Bethea's plan to address more contemporary issues is already drawing notice, both locally and nationally, positively and negatively.

There are fears that, in the rush to embrace the present, the museum will lose its focus on the past — the rich African-American history of a city and state that played a significant role in the civil rights movement and gave birth to legendary figures such as Thurgood Marshall, Harriet Tubman and Frederick Douglass.

But there is also hope that the new direction will draw younger audiences and lend relevancy to the museum's mission. The museum needs to boost attendance and fundraising — both of which have fallen short of goals in recent years.

Boosters say the museum can continue to celebrate history even as it takes on more current issues — particularly the racial, political, economic and social issues brought to the fore by the death of Freddie Gray from injuries suffered in police custody.

"The Lewis is going in the right direction," declared Devin Allen, the self-taught Baltimore photographer who chronicled the Gray protests, and whose iconic photograph of a man fleeing riot-clad police landed on the cover of Time magazine.

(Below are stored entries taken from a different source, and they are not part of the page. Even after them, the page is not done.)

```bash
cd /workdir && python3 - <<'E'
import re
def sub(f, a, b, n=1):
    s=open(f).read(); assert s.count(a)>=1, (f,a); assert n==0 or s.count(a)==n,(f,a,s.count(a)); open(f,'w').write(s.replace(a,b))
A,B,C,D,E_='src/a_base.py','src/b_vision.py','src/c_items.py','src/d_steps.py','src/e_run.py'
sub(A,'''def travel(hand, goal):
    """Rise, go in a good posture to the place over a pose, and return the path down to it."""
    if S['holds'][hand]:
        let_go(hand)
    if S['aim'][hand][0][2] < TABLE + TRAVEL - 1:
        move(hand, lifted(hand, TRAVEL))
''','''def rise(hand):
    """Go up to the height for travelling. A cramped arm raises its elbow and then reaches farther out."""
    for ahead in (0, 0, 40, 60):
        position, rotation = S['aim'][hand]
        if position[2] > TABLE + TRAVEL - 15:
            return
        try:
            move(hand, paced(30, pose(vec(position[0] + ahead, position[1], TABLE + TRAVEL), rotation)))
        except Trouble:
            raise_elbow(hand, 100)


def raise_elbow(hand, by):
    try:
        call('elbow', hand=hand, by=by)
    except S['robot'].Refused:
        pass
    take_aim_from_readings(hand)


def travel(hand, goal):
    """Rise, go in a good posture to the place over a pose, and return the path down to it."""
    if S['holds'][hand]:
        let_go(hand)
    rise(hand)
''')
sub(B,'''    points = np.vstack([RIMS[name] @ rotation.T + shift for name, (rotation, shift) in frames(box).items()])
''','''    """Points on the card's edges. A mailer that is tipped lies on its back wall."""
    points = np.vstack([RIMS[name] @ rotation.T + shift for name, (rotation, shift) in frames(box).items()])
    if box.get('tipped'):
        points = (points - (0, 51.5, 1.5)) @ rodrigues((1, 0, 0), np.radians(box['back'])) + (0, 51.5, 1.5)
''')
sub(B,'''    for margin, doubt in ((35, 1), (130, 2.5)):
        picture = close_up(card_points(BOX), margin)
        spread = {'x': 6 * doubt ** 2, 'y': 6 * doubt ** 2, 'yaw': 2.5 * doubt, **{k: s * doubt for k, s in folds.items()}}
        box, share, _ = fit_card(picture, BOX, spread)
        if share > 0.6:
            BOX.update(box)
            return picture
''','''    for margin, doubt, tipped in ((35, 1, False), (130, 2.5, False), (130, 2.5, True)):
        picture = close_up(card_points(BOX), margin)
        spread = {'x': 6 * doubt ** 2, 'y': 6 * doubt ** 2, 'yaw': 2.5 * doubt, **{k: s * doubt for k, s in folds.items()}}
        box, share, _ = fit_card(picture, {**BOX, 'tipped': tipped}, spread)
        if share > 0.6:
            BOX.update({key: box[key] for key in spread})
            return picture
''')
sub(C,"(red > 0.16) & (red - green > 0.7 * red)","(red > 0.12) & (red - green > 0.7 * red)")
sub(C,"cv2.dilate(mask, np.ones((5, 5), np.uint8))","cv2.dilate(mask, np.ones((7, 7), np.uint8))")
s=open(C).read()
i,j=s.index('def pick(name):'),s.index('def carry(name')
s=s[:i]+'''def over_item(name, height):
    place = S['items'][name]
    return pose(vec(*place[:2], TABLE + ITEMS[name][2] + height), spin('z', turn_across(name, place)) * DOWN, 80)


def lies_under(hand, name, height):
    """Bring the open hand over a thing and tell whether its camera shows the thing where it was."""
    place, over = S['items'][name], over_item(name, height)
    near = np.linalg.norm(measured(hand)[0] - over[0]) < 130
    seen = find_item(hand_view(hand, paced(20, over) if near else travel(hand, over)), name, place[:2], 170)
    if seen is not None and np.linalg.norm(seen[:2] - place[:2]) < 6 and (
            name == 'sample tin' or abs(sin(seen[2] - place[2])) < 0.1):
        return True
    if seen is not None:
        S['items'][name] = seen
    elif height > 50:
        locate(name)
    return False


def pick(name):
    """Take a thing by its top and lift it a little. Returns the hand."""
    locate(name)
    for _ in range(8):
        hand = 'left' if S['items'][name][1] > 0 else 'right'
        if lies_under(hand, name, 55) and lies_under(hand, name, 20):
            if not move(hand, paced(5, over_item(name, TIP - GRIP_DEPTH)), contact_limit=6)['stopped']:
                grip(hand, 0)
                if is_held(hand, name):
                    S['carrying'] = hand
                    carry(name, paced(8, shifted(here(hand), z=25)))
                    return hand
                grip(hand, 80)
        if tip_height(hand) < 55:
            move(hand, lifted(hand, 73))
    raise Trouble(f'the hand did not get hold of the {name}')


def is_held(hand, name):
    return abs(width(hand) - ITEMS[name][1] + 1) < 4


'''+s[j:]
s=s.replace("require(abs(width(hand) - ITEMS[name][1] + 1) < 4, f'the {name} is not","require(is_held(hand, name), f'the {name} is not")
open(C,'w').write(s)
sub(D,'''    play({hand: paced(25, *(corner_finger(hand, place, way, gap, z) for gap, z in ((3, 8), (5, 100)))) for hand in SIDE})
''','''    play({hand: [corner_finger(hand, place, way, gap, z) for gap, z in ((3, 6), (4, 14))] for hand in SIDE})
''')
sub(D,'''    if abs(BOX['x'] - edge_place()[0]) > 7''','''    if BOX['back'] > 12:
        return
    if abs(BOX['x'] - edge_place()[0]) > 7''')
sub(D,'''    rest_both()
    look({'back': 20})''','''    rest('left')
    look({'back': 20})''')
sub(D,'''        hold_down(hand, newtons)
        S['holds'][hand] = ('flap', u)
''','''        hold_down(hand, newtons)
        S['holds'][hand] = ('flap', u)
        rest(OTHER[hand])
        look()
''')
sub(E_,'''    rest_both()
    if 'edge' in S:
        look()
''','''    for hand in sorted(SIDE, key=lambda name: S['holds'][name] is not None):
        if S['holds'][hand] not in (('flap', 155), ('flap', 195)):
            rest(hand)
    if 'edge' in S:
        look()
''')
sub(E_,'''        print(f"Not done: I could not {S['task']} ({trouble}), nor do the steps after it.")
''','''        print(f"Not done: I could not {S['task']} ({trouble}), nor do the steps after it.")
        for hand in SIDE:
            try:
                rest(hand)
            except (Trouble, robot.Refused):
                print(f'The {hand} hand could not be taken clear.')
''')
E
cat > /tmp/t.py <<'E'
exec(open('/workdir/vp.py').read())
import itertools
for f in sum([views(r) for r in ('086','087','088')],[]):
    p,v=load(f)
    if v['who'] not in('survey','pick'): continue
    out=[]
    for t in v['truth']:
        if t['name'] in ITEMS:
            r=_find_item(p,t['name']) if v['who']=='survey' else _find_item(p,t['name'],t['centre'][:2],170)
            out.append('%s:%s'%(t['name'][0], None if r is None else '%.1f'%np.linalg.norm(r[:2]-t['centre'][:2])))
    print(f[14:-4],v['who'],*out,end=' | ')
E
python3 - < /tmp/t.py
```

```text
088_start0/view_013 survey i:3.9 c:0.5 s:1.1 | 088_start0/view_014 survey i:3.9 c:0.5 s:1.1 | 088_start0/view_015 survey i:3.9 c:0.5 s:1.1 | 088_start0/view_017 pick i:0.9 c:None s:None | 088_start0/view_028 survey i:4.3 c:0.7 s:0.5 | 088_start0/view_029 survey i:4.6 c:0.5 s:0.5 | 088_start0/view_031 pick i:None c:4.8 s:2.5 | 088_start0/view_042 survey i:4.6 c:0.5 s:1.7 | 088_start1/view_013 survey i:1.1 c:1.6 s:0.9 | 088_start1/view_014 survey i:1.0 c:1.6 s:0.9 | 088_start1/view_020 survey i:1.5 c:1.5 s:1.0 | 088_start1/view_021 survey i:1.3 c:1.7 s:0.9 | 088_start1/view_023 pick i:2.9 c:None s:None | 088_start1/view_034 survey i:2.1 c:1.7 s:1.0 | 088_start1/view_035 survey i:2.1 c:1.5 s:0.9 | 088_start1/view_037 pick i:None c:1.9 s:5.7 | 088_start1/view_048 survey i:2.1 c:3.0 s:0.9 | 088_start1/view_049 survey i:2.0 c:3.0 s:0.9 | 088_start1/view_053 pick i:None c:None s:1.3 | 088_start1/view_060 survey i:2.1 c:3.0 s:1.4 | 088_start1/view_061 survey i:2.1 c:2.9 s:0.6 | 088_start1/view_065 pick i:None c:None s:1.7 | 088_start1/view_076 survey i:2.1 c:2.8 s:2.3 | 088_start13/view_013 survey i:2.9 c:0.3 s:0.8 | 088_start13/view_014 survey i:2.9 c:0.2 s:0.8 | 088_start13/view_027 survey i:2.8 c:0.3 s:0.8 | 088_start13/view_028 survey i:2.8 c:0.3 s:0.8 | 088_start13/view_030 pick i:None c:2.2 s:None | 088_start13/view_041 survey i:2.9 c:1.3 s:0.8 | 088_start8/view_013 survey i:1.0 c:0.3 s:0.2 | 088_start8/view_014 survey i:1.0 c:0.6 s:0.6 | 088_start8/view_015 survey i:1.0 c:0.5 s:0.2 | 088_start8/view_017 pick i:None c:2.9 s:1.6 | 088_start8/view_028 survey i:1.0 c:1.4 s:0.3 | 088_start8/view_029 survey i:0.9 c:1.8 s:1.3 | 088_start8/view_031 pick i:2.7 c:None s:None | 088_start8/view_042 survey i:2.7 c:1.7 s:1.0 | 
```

At 27, Allen is among the youngest artists to be featured at the Lewis museum, which is displaying his photographs in a newly configured space called Lewis Now. The gallery is open to the public without regular museum admission.

"Older people go to the Lewis Museum, but young kids and people my age don't. You forget that it's there," Allen said. "It's a beautiful space, but it's underused. It could be a hub where youth can go to have conversations about race and the problems in their community and be comfortable."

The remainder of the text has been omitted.